Comparative Analysis of Cardiovascular Disorders in Patients with Chronic Myeloid Leukemia on Tyrosine Kinase Inhibitor Therapy

LM Makeeva1, EI Emelina1, AV Bykova2, GE Gendlin1, GA Gusarova2, IG Nikitin1, EYu Chelysheva2, OYu Vinogradova1,3,4, IE Lazarev3, EG Arshanskaya3, AG Turkina2

1 NI Pirogov Russian National Research Medical University, 1 Ostrovityanova str., Moscow, Russian Federation, 117997

2 National Research Center for Hematology, 4 Novyi Zykovskii pr-d, Moscow, Russian Federation, 125167

3 SP Botkin Municipal Clinical Hospital, 5 2-i Botkinskii pr-d, Moscow, Russian Federation, 125284

4 Dmitry Rogachev National Research Center of Pediatric Hematology, Oncology and Immunology, 1 Samory Mashela str., Moscow, Russian Federation, 117997

For correspondence: Prof. Gennadii Efimovich Gendlin, MD, PhD, 1 Ostrovityanova str., Moscow, Russian Federation, 117997; e-mail:

For citation: Makeeva LM, Emelina EI, Bykova AV, et al. Comparative Analysis of Cardiovascular Disorders in Patients with Chronic Myeloid Leukemia on Tyrosine Kinase Inhibitor Therapy. Clinical oncohematology. 2020;13(1):104–111 (In Russ).

DOI: 10.21320/2500-2139-2020-13-1-104-111


Aim.
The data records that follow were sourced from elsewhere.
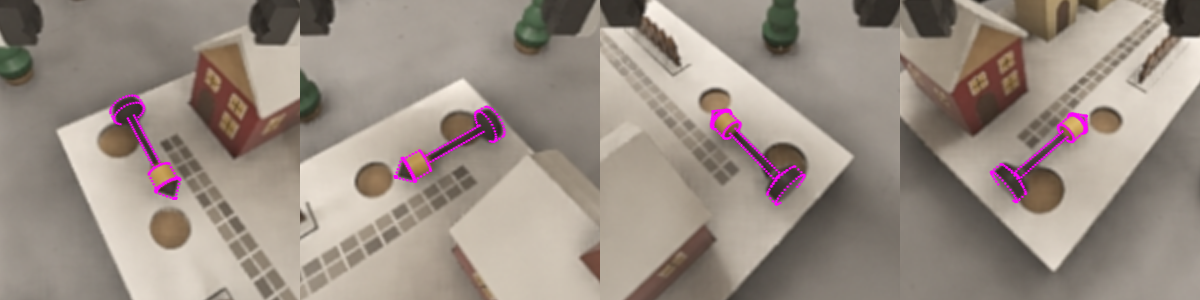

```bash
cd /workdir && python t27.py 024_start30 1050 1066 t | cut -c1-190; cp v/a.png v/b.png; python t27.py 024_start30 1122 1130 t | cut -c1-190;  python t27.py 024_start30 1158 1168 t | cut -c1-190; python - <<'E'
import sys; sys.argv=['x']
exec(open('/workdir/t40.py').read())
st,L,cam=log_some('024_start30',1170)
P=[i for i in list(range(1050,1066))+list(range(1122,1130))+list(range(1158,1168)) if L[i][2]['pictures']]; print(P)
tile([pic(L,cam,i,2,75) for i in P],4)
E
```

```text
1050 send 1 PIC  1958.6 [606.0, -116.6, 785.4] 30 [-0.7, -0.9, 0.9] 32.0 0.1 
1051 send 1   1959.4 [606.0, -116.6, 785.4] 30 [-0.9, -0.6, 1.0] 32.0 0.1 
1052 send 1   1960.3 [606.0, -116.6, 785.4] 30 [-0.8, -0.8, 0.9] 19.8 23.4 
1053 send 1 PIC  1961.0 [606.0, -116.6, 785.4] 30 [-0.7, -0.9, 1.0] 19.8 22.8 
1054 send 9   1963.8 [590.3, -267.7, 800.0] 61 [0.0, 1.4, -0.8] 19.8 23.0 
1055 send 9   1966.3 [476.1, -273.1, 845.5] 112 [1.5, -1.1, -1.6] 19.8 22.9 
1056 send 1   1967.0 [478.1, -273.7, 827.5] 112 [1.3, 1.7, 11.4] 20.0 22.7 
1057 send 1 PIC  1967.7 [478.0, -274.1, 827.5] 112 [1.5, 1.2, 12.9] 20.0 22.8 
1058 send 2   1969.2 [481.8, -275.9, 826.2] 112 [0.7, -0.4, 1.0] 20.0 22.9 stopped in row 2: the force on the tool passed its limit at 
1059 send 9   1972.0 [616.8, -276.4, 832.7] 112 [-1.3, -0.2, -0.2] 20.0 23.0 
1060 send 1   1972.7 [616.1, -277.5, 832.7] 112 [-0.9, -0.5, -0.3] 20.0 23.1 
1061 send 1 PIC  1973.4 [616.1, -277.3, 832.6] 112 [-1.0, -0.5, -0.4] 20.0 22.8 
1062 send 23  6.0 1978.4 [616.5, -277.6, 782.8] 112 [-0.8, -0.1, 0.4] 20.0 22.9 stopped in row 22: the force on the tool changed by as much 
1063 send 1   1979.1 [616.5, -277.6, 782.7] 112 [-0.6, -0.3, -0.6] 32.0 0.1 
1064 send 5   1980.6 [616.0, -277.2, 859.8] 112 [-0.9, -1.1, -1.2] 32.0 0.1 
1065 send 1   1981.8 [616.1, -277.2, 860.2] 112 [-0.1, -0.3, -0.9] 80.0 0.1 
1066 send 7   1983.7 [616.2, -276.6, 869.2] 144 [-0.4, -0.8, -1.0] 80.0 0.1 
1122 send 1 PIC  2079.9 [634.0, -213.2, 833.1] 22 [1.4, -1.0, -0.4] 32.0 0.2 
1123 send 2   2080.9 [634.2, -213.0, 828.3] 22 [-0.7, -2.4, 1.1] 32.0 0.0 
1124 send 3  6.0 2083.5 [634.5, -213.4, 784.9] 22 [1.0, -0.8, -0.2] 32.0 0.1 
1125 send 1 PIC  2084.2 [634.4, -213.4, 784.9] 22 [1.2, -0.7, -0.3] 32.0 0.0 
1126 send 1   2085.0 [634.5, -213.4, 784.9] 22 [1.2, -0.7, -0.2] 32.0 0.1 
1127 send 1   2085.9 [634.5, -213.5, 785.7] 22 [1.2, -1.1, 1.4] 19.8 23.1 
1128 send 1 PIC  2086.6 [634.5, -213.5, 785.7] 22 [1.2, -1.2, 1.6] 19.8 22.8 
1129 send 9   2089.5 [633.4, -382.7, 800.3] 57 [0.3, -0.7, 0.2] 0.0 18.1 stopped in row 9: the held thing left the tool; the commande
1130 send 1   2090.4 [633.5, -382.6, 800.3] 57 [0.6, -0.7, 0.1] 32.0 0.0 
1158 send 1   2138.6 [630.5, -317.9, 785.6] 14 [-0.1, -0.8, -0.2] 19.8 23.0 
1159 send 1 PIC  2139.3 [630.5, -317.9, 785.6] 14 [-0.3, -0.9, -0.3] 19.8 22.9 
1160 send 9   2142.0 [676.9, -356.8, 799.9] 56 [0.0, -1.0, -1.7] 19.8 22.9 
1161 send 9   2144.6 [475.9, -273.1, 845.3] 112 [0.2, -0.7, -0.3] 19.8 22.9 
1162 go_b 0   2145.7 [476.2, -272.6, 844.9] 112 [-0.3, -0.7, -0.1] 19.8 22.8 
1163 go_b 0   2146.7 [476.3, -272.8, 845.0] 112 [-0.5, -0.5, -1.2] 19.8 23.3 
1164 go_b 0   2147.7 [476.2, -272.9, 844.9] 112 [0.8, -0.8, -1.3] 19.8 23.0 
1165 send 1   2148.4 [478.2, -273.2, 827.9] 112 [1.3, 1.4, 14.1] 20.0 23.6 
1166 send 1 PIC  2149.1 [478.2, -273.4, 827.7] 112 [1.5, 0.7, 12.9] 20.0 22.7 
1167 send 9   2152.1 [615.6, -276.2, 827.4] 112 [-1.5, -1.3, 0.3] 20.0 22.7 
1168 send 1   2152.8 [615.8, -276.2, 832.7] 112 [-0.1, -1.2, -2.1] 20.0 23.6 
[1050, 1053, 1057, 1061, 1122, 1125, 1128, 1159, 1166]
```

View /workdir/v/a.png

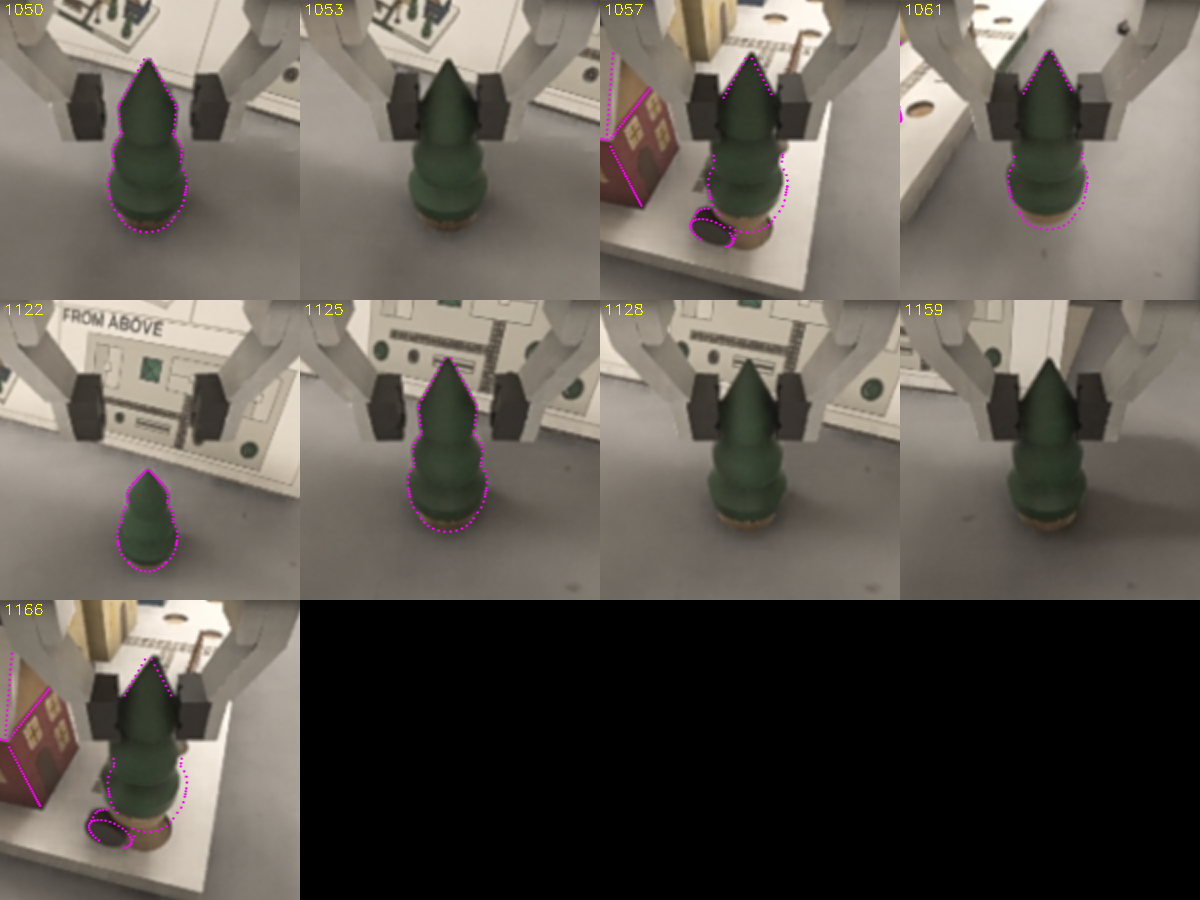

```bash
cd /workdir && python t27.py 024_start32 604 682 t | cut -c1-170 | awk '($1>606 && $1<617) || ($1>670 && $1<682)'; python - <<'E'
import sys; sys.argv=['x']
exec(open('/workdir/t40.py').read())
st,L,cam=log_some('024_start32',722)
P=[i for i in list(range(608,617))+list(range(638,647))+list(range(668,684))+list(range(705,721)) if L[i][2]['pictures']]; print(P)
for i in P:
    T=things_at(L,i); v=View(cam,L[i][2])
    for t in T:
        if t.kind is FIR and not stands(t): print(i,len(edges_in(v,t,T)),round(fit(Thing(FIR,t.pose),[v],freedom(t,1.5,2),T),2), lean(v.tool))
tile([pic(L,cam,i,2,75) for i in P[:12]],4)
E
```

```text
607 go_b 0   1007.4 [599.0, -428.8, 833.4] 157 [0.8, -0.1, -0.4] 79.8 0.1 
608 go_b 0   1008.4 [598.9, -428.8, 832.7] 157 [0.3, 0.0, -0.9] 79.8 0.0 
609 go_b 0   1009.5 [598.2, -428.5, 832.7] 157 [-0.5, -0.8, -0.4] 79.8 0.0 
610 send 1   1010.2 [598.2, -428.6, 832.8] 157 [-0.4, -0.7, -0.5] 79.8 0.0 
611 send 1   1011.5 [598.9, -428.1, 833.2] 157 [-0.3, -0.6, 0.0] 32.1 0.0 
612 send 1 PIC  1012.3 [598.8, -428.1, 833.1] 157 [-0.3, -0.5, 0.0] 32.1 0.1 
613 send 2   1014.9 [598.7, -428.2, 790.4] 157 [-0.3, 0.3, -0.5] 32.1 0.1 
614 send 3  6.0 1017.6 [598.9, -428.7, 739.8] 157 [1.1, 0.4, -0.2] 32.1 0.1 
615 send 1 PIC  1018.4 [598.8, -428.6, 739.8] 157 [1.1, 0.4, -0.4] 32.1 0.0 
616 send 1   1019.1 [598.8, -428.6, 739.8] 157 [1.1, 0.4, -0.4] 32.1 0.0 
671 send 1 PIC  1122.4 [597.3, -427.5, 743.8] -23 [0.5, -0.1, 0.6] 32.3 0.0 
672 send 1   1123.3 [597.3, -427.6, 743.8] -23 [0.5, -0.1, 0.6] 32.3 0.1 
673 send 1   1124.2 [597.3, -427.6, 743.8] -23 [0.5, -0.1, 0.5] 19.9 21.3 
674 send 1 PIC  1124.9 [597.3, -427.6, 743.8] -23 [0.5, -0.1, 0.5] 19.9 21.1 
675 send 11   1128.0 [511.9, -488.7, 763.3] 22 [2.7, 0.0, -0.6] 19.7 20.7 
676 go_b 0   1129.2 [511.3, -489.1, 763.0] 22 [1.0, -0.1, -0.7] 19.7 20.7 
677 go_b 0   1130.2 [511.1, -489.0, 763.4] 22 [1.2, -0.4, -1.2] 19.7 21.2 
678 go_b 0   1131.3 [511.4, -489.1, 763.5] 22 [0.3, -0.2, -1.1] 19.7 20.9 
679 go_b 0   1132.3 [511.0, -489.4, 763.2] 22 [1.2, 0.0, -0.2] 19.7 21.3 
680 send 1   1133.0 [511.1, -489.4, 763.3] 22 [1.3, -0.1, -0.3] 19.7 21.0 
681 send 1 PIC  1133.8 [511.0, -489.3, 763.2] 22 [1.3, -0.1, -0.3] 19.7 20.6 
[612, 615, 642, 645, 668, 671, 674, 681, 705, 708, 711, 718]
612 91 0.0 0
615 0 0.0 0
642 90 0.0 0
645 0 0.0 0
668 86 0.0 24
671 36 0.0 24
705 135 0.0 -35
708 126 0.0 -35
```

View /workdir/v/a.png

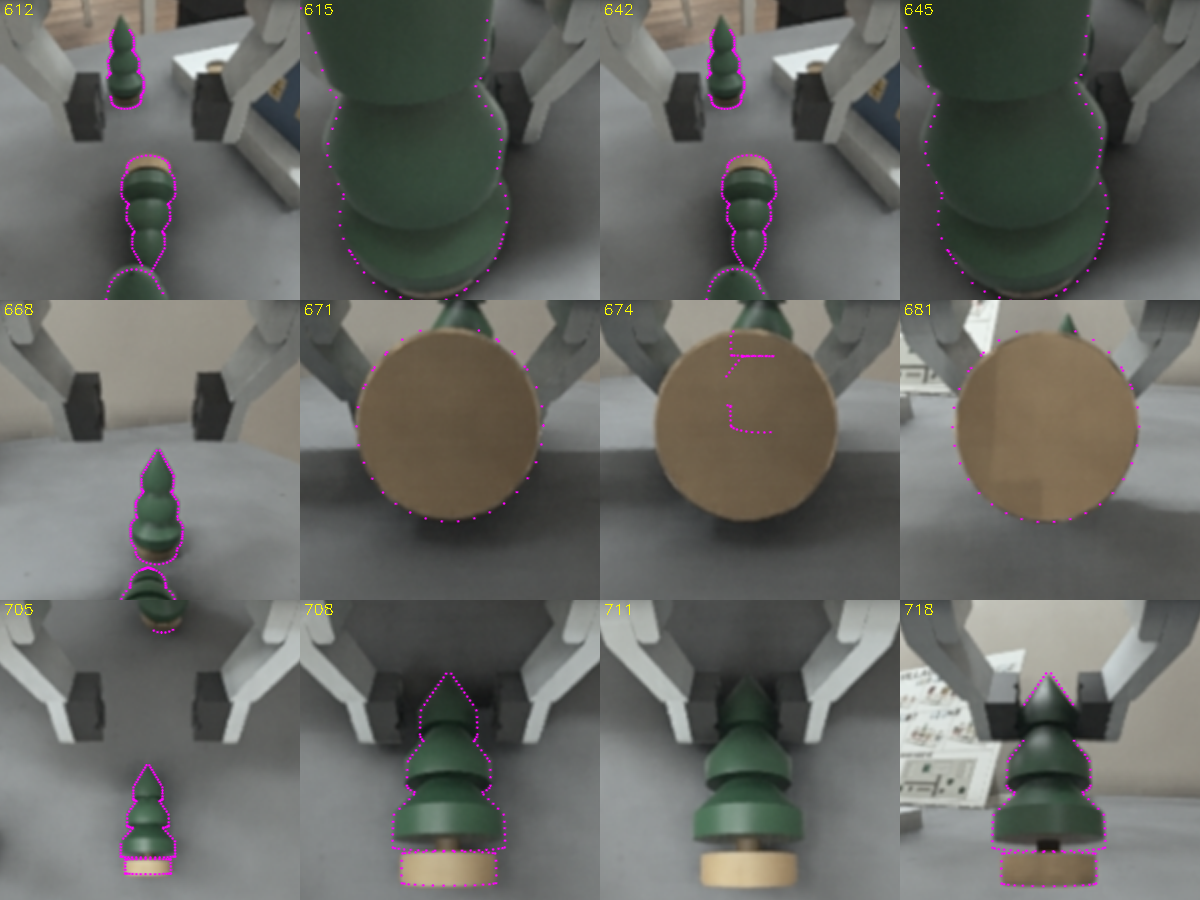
To analyze adverse cardiovascular events in chronic myeloid leukemia (CML) patients who received various tyrosine kinase inhibitors (TKI).

Materials & Methods. The trial included 97 CML patients with nilotinib, dasatinib or imatinib indications. By the time of examination the patients had undergone TKI therapy for 1–138 months. The three of them were sequentially treated with 2 drugs over the monitoring period. All CML patients were aged 22–79 years (median 53.5 years): 55 women were aged 22–71 years (median 53.5 years) and 42 men were aged 24–79 years (median 53 years).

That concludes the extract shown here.